A fair warning though, we need to spend a little time setting up the context in order to see why this is a thing that can happen very naturally, as opposed to a magic algebraic trick that we can pull out of a hat.
If you haven’t seen physically based simulations before, don’t worry too much about the details. It helps if we can get on the same page regarding why we are even here in the first place, but the details of the context really doesn’t matter for the point I’m trying to get across.
If you have seen physically based simulations before, also don’t worry too much about the details. There isn’t anything fancy going on here; no second order elements, no fancy time stepping, no dynamics, basically nothing that hasn’t been around for 20 years^{1}. The trick is somewhat fancy though, to me anyways.
We wanted to simulate the behavior of a soft material with a certain geometry when we inject pressurized air into it. A simple way of doing so is by representing the geometry of the material with a tetrahedral mesh, and defining an energy that is a function of the deformation of those tetrahedra, or “tets”. The nodal positions of the mesh are our “degrees of freedom”: they are what we can move around, and the energy of the system is a function of those positions. You can imagine an energy function for each tet similar to^{2}:
fn energy(nodes: [Node; 4]) -> f64 { ... }
If you are given any nodal positions, you can compute an energy from it. For instance, if a tet was supposed to have 1 volume, but it is stretched out to have 2 volume, it would make sense that it has a lot of energy, which it can “use”^{3} to return to it’s preferred (“rest”) position, of having 1 volume again. The energy function^{4} defines exactly how much the tet would want to return to some other configuration when deformed. By summing the energies for all the tets in the system, we get the total energy of the whole system.

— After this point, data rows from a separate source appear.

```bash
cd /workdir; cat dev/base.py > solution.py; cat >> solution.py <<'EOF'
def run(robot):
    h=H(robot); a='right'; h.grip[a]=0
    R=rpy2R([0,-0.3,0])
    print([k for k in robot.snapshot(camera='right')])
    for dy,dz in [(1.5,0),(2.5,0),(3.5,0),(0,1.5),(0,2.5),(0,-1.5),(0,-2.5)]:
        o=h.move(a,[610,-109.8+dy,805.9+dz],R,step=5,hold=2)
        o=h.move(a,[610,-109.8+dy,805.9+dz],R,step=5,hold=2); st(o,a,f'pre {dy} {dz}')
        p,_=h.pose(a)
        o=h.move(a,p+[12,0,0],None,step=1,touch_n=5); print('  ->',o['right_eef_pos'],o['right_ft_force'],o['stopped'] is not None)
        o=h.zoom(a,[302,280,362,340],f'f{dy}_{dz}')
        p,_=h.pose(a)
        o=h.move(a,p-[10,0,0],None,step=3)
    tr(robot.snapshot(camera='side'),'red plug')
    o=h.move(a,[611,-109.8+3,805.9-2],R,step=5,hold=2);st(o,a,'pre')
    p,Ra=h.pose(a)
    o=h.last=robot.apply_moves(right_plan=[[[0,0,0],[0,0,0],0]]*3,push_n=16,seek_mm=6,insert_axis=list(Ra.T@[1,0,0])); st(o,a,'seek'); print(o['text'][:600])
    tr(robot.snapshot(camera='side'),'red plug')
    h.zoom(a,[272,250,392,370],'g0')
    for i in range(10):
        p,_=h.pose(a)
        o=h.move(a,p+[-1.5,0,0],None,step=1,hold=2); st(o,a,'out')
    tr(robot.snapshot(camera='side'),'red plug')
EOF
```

You can also have other energies that adds into the whole system. Since we are dealing with a pneumatic system, we assign pressure forces to the faces of our mesh that are adjacent to the pressure chamber, such that the forces are proportional to the face area and the pressure. If we know how much gas is in the chamber (this is one our our degrees of freedom), and we know the volume of the chamber, we can compute the pressure using the ideal gas law^{5}.
Having only this energy function, we can compute the forces that act on the nodes in our system as the direction in which they would have to move to decrease that energy. In other words, we let $$f = -\frac{\partial E}{\partial x}.$$ Note the minus sign: the gradient of a function is the direction in which it increases the most, and we would like it to decrease. This is also where notation gets a little messy: the $x$ above represents the positions of all the nodes, so it is really a vector in $\mathbb R^{3n}$ for a 3 dimensional system of $n$ nodes.
For a single tet, we have 12 numbers, namely the $x$, $y$, and $z$ coordinate of the four vertices. We can pretend that the energy function above reads
fn energy(nodes: [f64; 12]) -> f64 { ... }
With this, we see that $f_t$, the forces on a single tet, is also a vector of 12 numbers, which corresponds to the forces on the respective nodes in their respective coordinate, whichever way we flattened^{6} it in the first place^{7}. $$f_t \in\mathbb R^{12}$$
We can use this information to move the nodes in our system in order to decrease the global energy of the whole system: loop over all tets, compute the forces from that tet to its four nodes, sum up the forces on all the nodes into one big vector $f\in \mathbb R^{3n}$, and move the vertices some amount $\eta > 0$ in this direction: $$x^{(i+1)} = x^{(i)} + \eta f.$$ This is called gradient descent, and it’s not so great, at least not for these kinds of systems, because it takes a long time before it finds equilibrium. When $f=0$ we have reached equilibrium, and we’re at rest.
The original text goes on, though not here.